Increasing Access to Capital for Social Enterprises
Access to finance is often the issue that aspiring (and experienced) social enterprisers flag as the most challenging and most crucial for success. The introduction for the access to capital pillar on the social enterprise wiki describes some of the most pressing issues at play from a policy perspective in Canada:
All businesses require access to financial capital, especially investment and patient capital at start up and points of growth in the business. Social enterprises, by the nature of their predominantly non-share incorporation, have limited options beyond traditional grant models and straight forward loan arrangements. Grant income is not sustainable in the long term and loans, because they require an immediate repayment plan, could be a cash flow problem and often an expensive avenue to raise capital at a start-up or growth stage. New forms of patient capital and equity-like investments have to be developed, investor tax credits for social enterprise are needed and innovative share-based social enterprise incorporation models are required.
I’d suggest that some of these areas require a closer examination, particularly as we move towards identifying key policy actions.
The role of various levels of government is extremely important when examining how to enhance access to finance. Governments must recognize that grants will continue to be important, but that there is flexibility to develop a range of mechanisms to deliver finance to address social issues. Proposals in the wiki describe how existing tools such as tax credits and loan guarantees can be adapted or amended to facilitate the flow of finance towards social enterprise. We know that these tools can be successful – experience from both Quebec and Nova Scotia, for instance, suggest that tax credits can be a useful incentive to create capital pools. As well, existing incentives in other sectors of the economy – think of the tax credits and other incentives provided to mining companies when prospecting – can be tweaked to accommodate the unique needs for social enterprise.
Government has the ability to catalyze the development of finance for social enterprise in other key areas as well. A major undertone to the discussion around access to finance finds its roots in existing legislative barriers and the lack of clarity around revenue-generating activities of nonprofits. Other jurisdictions have dealt with this through regulatory reform – the L3Cs in the US and the CICs in the UK – and there are proposals on the table to create similar structures in Canada. Again, a key message is that we do not have to “reinvent the wheel” when thinking about how to best structure legal and regulatory structures for social enterprise.
Another key issue today is that existing capital intended for social purposes is not being packaged into the appropriate products to satisfy the demand that already exists. For some social enterprises, there will always exist the case for some form of subsidy, and grants as the vehicle of choice.
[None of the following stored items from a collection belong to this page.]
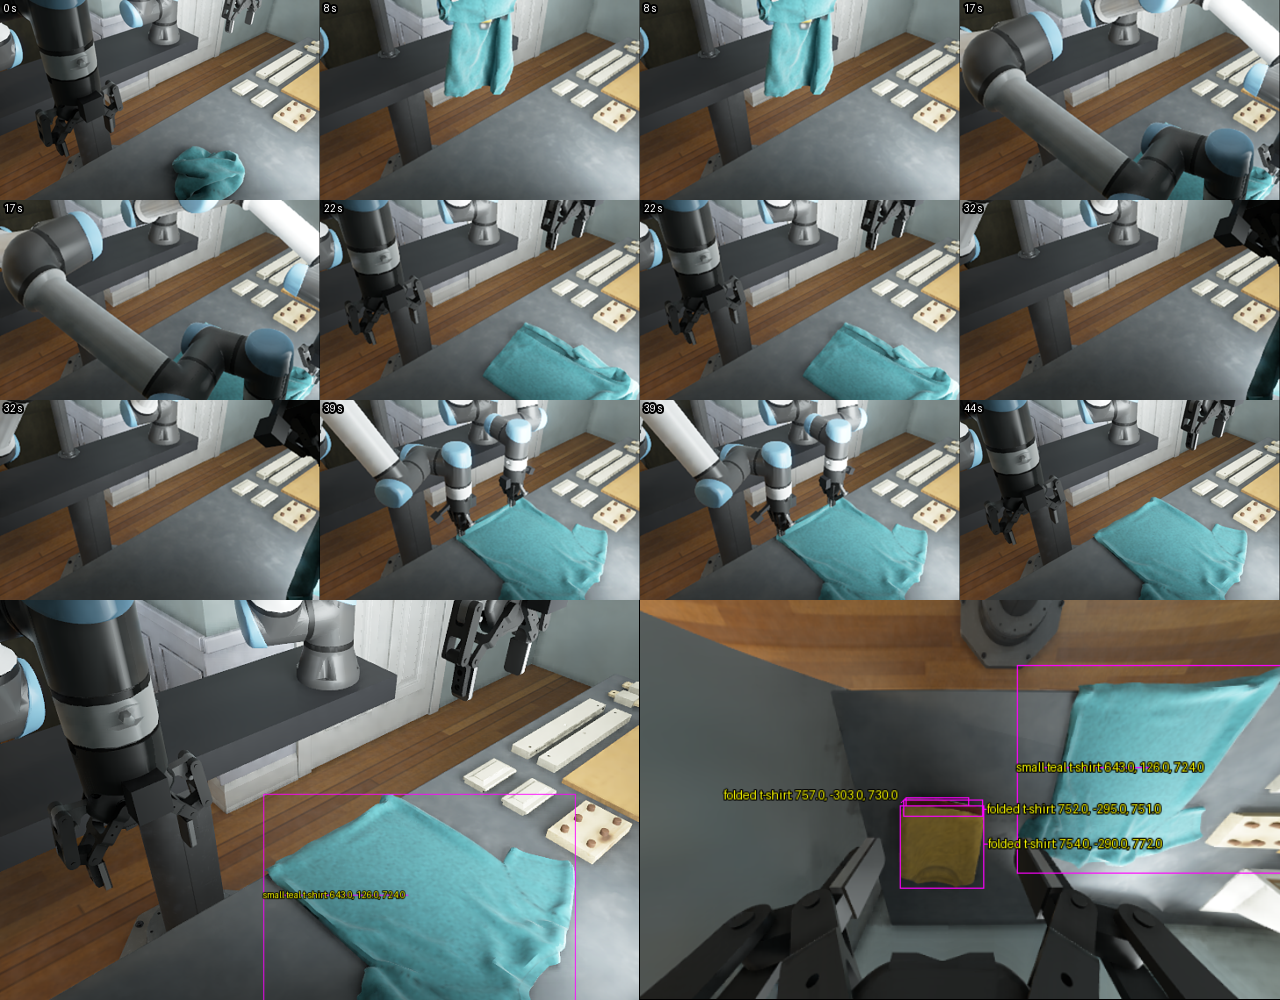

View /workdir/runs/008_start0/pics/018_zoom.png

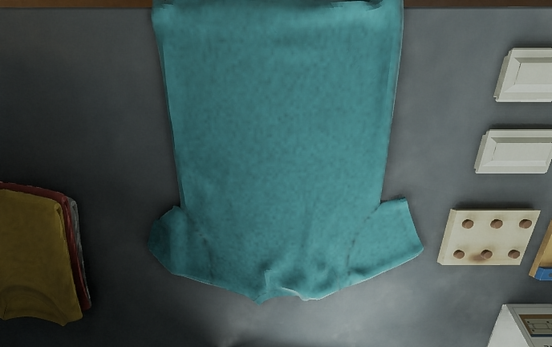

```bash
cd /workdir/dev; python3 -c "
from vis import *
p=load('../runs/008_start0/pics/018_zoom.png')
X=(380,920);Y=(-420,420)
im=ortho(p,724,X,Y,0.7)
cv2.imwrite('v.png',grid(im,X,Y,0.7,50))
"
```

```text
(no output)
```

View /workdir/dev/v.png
At the present time, there is a misalignment with too many organizations providing grants and relatively few providing other forms of capital – partly because of existing regulatory constraints on enterprising nonprofits. This has contributed to both an underdevelopment of the financial instruments such as patient capital and quasi-equity that appeal to social enterprises at different stages of growth and development. In the same vein, we need additional incentives to create a functioning “ecosystem” of intermediaries that can find, structure, and close deals.
It is insinuated that examples of “financial innovation” can be difficult to come by in Canada, but they do exist. The Quebec government facilitated the creation of La Fiducie du Chantier de l'économie sociale Trust (Fiducie) – a $52 million patient capital fund. A number of progressive Canadian foundations such as the Edmonton Community Foundation have already used PRIs to invest in social enterprise, and more are interested. Experience from the US and UK suggests that tiered capital structures can allow commercial and social investors to co-invest in ways that meet their individual investment preferences and segment returns based on risk tolerance; for example, foundations can provide “first loss capital” that can leverage more senior debt. Other less well-known Canadian examples, such as the work of the Canadian Alternative Investment Cooperative, should also inspire creativity around financial intermediation.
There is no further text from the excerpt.